Yeah, the whole orbital mechanics thing is interesting. So much of it is very unintuitive. You'd think, for example, that burning your engines while pointing at the ground would be the efficiant way to deorbit, but it's not.

More playing around with Hohmann transfers has led me to figure out some good rules of thumb about orbital burns:

- Burning prograde or retrograde (i.e., exactly with or exactly against your travel direction, i.e., the yellow pips on your navball) always gets you the best fuel efficiency in terms of the change in your orbit shape.

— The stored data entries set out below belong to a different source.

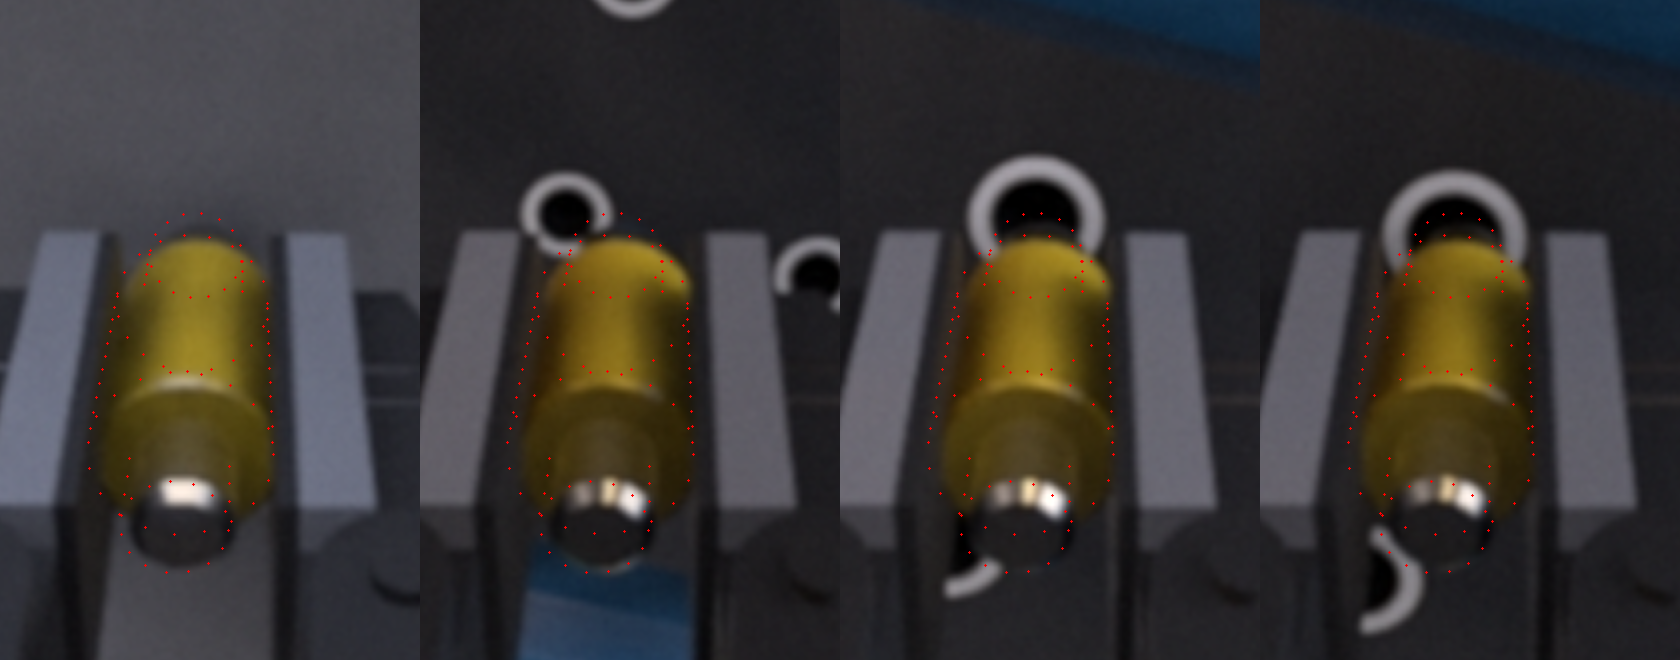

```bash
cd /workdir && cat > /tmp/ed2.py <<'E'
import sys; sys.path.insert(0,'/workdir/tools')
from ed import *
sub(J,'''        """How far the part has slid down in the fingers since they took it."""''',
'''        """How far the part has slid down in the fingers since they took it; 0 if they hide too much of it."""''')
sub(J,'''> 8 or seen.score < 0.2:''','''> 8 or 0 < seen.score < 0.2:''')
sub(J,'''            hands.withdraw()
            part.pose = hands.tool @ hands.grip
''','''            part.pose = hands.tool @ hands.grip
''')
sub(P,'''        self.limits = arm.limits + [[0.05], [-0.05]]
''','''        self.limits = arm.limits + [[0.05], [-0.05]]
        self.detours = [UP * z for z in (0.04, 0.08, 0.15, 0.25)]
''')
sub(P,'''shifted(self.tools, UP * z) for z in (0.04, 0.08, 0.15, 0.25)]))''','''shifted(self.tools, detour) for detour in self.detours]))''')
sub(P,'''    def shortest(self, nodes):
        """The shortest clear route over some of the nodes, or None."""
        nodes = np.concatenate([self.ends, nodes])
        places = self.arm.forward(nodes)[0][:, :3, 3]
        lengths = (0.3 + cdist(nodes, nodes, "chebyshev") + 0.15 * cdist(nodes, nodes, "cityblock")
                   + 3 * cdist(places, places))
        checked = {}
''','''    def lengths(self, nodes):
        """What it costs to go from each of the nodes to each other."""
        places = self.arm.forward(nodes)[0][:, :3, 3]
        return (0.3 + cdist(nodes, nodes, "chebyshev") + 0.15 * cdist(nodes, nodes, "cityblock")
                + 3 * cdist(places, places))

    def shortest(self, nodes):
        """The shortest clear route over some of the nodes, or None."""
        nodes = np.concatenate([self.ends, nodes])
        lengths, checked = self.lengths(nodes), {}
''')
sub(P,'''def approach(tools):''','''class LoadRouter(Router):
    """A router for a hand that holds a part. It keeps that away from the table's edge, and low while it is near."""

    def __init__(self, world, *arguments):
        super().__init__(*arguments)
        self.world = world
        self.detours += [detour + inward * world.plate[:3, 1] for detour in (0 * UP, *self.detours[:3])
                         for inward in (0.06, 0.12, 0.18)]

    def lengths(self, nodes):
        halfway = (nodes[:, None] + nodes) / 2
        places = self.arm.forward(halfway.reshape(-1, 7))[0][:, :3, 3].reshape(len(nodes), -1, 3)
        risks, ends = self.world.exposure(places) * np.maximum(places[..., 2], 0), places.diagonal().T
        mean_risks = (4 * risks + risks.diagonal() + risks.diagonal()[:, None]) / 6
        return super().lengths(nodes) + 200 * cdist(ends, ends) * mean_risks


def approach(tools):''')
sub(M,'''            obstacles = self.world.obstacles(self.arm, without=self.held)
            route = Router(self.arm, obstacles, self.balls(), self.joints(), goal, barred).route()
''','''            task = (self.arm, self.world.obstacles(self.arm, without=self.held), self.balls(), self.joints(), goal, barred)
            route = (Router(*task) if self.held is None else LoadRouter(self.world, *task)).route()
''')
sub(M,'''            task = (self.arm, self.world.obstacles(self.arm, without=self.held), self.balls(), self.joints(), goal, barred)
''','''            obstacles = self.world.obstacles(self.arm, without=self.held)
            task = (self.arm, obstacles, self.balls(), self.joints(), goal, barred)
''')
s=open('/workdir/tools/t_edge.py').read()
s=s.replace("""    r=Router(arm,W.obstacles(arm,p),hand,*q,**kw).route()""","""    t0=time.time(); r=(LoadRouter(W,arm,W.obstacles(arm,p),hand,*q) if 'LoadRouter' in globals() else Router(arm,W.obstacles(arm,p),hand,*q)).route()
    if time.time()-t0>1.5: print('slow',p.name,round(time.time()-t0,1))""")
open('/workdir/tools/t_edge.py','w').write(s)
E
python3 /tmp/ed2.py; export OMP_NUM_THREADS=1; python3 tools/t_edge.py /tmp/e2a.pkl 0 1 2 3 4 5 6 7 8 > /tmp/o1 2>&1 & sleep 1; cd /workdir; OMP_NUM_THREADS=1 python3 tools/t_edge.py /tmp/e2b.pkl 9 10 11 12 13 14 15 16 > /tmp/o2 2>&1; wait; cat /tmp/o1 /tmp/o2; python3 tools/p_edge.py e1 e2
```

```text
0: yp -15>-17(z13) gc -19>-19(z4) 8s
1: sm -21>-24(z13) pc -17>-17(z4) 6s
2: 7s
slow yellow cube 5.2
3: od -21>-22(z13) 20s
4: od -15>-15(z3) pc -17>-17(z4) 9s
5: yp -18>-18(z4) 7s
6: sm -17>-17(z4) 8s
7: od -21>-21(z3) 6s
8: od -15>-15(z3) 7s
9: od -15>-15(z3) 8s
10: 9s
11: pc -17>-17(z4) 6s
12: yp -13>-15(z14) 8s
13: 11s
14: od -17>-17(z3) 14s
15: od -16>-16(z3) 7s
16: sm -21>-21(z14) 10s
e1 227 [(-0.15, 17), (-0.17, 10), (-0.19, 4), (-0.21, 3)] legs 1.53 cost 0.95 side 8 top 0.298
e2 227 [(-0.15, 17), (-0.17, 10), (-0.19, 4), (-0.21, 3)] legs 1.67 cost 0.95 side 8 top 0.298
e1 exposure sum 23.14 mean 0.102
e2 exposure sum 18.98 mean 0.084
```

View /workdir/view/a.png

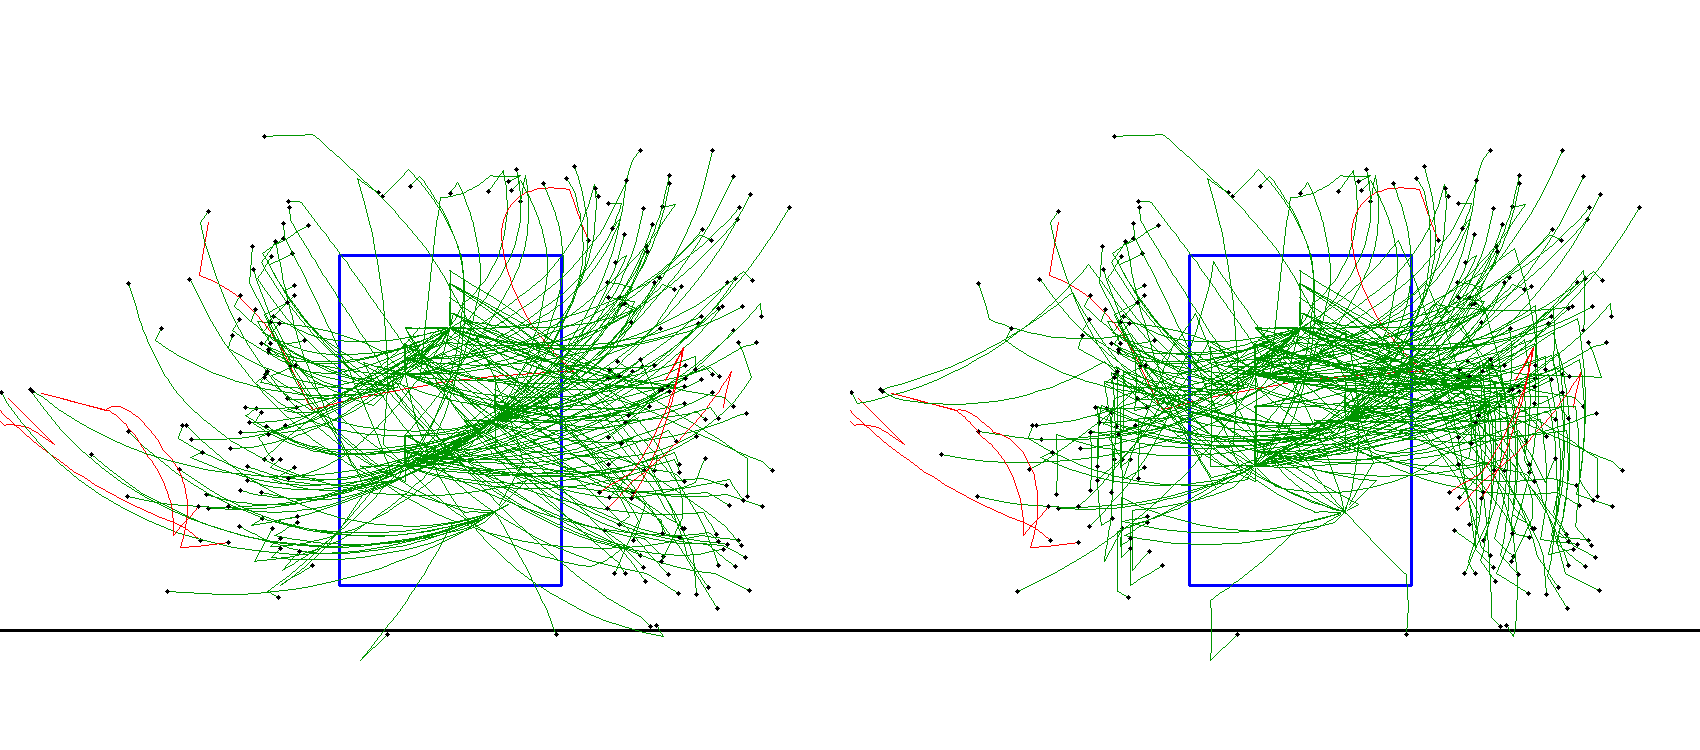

- Burning pro/retrograde at any point in your orbit will change the altitude of every part of the orbit except the point you're at. In other words: if you think of your orbit as having four "quadrants", and you've managed to line yourself up with another object (such as a ship/planet/station you want to intercept) but you're only touching their orbit in one quadrant and the other three quadrants don't line up, then wait until you're sitting in the touching quadrant (at the touching point) to do your burn. Then to get the other three quadrants to line up, burn retrograde to ensmallen the rest of your orbit, or prograde to embiggen the rest of your orbit. Using this technique you can, by repeating it at various points along the orbit, get your orbit to exactly match the target's orbit without expending very much fuel at all.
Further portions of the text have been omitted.